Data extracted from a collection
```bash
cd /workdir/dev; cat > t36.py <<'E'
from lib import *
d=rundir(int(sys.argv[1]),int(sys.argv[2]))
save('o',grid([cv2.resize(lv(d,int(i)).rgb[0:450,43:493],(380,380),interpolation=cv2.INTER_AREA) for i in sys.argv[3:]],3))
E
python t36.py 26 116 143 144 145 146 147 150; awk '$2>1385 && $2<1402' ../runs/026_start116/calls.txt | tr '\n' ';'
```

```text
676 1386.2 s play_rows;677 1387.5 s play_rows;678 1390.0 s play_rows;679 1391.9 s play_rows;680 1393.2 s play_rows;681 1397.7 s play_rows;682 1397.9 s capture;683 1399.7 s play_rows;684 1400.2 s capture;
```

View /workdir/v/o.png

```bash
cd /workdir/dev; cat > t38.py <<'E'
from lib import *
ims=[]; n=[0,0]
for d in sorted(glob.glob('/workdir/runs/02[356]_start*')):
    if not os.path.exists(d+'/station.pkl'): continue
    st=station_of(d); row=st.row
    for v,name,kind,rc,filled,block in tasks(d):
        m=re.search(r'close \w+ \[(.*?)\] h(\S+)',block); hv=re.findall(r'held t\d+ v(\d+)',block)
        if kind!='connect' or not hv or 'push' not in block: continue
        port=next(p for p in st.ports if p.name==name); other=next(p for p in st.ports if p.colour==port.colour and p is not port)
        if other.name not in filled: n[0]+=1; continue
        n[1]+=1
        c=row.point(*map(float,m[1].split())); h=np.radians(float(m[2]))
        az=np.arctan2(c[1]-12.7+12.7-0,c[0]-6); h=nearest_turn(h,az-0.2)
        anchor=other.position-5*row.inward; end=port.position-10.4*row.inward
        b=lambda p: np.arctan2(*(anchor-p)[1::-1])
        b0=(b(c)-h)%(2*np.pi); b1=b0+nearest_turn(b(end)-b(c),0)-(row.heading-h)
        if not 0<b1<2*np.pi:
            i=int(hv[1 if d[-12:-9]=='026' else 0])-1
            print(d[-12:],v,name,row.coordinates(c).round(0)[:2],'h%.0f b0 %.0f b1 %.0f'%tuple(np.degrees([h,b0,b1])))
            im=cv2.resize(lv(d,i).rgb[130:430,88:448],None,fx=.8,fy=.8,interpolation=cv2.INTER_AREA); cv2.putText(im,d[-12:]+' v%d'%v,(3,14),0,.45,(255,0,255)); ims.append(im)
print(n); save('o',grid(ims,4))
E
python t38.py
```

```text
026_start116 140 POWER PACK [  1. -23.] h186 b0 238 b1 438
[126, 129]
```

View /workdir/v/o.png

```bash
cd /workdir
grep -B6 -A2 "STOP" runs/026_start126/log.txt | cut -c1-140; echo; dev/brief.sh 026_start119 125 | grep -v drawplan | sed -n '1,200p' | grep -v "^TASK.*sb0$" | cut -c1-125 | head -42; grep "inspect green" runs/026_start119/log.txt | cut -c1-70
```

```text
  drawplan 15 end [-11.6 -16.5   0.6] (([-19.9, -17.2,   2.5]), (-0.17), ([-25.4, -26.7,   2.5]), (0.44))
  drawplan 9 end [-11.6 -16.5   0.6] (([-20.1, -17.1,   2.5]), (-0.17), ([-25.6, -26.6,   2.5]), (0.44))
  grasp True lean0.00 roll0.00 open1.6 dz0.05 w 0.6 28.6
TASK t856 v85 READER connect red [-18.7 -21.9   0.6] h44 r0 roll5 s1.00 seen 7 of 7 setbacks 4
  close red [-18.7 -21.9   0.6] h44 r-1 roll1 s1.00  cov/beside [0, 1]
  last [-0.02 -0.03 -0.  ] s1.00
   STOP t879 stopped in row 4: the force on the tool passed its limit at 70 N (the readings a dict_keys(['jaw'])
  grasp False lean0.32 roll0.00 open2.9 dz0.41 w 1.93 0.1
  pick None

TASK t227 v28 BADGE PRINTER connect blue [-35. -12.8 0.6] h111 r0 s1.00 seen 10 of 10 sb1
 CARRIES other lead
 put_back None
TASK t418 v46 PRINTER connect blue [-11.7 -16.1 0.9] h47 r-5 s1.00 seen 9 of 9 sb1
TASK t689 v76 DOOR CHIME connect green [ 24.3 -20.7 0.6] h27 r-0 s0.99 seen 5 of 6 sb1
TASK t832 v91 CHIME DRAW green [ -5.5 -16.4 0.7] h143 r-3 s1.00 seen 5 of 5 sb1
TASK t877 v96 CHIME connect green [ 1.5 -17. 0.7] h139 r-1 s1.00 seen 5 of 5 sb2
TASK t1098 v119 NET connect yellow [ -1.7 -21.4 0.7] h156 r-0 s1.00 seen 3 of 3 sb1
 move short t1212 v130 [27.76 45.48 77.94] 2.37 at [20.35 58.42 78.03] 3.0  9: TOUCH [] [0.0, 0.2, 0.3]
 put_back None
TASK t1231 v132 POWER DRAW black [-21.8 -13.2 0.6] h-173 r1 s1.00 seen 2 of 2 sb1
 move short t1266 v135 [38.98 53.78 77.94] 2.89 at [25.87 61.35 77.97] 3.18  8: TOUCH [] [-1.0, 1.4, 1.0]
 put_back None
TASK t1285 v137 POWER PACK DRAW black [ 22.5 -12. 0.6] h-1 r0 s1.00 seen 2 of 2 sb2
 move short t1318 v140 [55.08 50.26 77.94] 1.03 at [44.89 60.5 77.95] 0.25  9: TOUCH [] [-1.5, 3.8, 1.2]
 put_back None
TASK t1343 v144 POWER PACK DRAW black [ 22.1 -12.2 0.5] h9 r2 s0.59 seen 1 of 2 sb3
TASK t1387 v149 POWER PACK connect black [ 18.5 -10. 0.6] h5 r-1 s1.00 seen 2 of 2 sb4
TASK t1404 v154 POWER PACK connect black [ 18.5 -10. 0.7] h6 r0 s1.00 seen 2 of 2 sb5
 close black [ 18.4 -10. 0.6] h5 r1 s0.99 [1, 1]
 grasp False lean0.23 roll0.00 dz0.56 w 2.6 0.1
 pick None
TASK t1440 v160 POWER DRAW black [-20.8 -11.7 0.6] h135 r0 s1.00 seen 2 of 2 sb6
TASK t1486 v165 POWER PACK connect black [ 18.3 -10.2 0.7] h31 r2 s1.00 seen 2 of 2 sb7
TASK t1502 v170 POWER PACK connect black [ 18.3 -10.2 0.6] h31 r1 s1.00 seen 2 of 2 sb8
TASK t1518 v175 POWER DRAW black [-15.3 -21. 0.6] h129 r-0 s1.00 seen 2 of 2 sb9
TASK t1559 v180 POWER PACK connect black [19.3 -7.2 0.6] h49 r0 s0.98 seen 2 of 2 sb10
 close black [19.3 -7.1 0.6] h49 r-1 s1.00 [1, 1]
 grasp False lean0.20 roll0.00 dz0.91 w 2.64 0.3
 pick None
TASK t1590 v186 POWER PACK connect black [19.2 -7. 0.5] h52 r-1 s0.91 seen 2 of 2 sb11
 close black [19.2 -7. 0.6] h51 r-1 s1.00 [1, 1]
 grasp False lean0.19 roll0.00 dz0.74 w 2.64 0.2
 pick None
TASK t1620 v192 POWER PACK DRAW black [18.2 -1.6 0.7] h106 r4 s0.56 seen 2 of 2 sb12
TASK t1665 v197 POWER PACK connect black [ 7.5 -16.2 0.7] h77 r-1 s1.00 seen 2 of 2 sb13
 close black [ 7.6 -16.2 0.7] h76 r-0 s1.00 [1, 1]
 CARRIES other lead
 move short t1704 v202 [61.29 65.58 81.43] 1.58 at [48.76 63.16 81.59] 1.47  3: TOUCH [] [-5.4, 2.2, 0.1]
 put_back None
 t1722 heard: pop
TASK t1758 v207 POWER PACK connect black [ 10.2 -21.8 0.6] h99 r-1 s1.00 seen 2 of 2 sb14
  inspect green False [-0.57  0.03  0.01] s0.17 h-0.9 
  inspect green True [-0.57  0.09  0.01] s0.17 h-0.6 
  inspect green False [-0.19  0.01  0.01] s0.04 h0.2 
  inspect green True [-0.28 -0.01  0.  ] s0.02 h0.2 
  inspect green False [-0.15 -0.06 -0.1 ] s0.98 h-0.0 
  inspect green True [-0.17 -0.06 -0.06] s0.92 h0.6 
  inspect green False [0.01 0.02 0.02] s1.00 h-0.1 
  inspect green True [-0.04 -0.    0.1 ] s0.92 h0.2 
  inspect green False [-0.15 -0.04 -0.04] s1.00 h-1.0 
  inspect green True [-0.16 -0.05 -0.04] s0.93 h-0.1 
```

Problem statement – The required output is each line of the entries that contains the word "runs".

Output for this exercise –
python t36.py 26 116 143 144 145 146 147 150; awk '$2>1385 && $2<1402' ../runs/026_start116/calls.txt | tr '\n' ';'
for d in sorted(glob.glob('/workdir/runs/02[356]_start*')):
grep -B6 -A2 "STOP" runs/026_start126/log.txt | cut -c1-140; echo; dev/brief.sh 026_start119 125 | grep -v drawplan | sed -n '1,200p' | grep -v "^TASK.*sb0$" | cut -c1-125 | head -42; grep "inspect green" runs/026_start119/log.txt | cut -c1-70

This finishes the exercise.